Wagner is treated with as much objectivity as the primary documents allow. Throughout these anecdotes, Ross consistently addresses the recorded racism of Wagner. The underlying and inescapable question throughout the book is, how do we reconcile Wagner’s antisemetic views with his oeuvre?  Ross confronts Wagner’s antisemitism with directness, quoting or paraphrasing his horrid statements from primary sources. To that end, the main argument of Ross is that, while Wagner published and spoke abominable words against Jewish people, his work has left an indelible mark on every art. Ross tells of how Wagner and his music was used in the most nefarious ways. Leading up to and during World War II, Wagner’s words and music are used everywhere from Nazi propaganda, to military operation[s] with names such as “Siegfried line.”  Yet Ross points out that in reality, “Wagnerism was on the decline in Germany at this time” and that Wagnerites, including Jewish Wagnerites, extolled the themes of love and understanding present in such works as Parsifal. In his postlude, Ross astutely asserts, 

“To blame Wagner for the horrors committed in the wake is an inadequate response to historical complexity: it lets the rest of civilization off the hook. At the same time, to exonerate him is to ignore his insidious ramifications…the ugliness of his racism means that posterity’s picture of him will always be cracked down the middle…” 

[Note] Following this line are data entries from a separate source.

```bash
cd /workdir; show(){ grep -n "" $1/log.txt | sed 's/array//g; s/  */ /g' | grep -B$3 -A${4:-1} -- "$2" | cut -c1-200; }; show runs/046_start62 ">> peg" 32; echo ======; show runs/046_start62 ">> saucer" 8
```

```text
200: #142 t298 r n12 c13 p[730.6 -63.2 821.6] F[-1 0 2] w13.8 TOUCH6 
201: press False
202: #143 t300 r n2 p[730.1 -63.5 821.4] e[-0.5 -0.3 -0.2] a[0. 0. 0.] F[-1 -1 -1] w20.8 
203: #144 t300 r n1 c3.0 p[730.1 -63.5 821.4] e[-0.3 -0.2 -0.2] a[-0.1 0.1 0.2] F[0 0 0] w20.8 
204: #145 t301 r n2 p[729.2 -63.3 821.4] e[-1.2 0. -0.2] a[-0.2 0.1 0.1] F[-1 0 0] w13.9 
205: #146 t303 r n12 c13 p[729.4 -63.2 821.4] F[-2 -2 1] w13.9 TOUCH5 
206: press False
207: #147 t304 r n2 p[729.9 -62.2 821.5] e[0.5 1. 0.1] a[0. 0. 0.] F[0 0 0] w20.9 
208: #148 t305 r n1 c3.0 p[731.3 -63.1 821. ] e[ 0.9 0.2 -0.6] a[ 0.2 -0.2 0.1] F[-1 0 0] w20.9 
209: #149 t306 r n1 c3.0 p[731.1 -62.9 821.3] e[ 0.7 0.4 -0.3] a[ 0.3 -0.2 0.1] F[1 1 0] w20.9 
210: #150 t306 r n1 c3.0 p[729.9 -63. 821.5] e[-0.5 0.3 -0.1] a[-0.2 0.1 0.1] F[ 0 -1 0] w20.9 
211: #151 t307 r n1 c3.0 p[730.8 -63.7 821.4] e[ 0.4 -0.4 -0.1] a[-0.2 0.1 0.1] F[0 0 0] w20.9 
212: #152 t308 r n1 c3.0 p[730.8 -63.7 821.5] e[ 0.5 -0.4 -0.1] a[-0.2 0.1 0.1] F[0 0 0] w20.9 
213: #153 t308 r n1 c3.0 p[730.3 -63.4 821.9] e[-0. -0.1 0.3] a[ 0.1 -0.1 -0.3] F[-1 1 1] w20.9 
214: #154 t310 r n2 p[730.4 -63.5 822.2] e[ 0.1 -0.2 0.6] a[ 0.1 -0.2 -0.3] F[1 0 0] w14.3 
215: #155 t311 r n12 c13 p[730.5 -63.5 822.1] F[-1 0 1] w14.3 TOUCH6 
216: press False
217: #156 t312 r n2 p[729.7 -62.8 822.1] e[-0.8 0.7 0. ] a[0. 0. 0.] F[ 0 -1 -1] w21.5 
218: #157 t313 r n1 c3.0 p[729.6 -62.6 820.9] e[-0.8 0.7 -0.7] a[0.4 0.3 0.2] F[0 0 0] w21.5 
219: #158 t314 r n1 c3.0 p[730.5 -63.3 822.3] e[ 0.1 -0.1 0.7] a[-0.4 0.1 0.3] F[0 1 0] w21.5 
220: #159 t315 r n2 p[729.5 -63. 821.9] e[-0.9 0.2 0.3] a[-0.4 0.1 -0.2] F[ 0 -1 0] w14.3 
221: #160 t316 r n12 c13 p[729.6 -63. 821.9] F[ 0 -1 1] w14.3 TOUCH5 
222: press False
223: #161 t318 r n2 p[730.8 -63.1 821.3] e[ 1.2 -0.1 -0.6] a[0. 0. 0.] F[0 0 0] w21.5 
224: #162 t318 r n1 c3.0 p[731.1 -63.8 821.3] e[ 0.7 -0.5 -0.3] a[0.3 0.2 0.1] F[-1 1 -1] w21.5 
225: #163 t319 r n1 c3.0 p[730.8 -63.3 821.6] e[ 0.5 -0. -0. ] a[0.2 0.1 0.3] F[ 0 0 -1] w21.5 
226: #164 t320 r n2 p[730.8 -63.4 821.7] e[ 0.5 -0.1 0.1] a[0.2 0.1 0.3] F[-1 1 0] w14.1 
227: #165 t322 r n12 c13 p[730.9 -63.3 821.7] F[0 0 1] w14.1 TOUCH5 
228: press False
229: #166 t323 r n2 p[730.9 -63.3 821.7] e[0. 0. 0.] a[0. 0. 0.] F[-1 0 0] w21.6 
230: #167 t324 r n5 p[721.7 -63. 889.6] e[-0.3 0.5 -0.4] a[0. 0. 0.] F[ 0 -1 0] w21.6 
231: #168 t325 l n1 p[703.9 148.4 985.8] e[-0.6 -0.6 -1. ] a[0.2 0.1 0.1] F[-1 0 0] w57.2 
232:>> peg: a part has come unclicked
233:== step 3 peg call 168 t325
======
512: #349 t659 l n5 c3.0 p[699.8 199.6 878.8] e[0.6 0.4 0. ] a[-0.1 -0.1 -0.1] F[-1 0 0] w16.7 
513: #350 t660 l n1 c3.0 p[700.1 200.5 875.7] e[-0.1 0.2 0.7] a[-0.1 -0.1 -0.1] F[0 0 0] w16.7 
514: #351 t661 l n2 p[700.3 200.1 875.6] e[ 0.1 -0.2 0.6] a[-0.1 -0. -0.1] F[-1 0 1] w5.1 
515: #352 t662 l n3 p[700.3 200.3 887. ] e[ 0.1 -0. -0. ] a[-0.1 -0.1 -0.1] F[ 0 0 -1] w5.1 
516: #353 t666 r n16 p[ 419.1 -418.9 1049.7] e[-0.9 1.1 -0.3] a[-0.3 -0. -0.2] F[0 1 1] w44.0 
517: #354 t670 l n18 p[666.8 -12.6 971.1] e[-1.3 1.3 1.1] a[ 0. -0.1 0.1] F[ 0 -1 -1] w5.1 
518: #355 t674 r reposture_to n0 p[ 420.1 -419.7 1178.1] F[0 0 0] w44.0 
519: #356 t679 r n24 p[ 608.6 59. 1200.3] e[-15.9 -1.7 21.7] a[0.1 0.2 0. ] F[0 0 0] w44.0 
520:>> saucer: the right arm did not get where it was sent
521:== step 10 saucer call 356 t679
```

Wagnerism: Art and Politics in the Shadow of Music is an essential work in understanding the momentousness of Wagner’s influence on culture and the arts while understanding his deeply flawed racism. He was just a man. His music, however, is, was and forever will be as transcendent and ever reaching as the gods in his repertoire. 

Bohlman, Andrea F. “Ross, Alex.” Oxford University Press, 2016. doi:10.1093/gmo/9781561592630.article.A2289326.

Ross, Alex. Wagnerism: Art and Politics in the Shadow of Music. New York: Farrar, Straus and Giroux, 2020.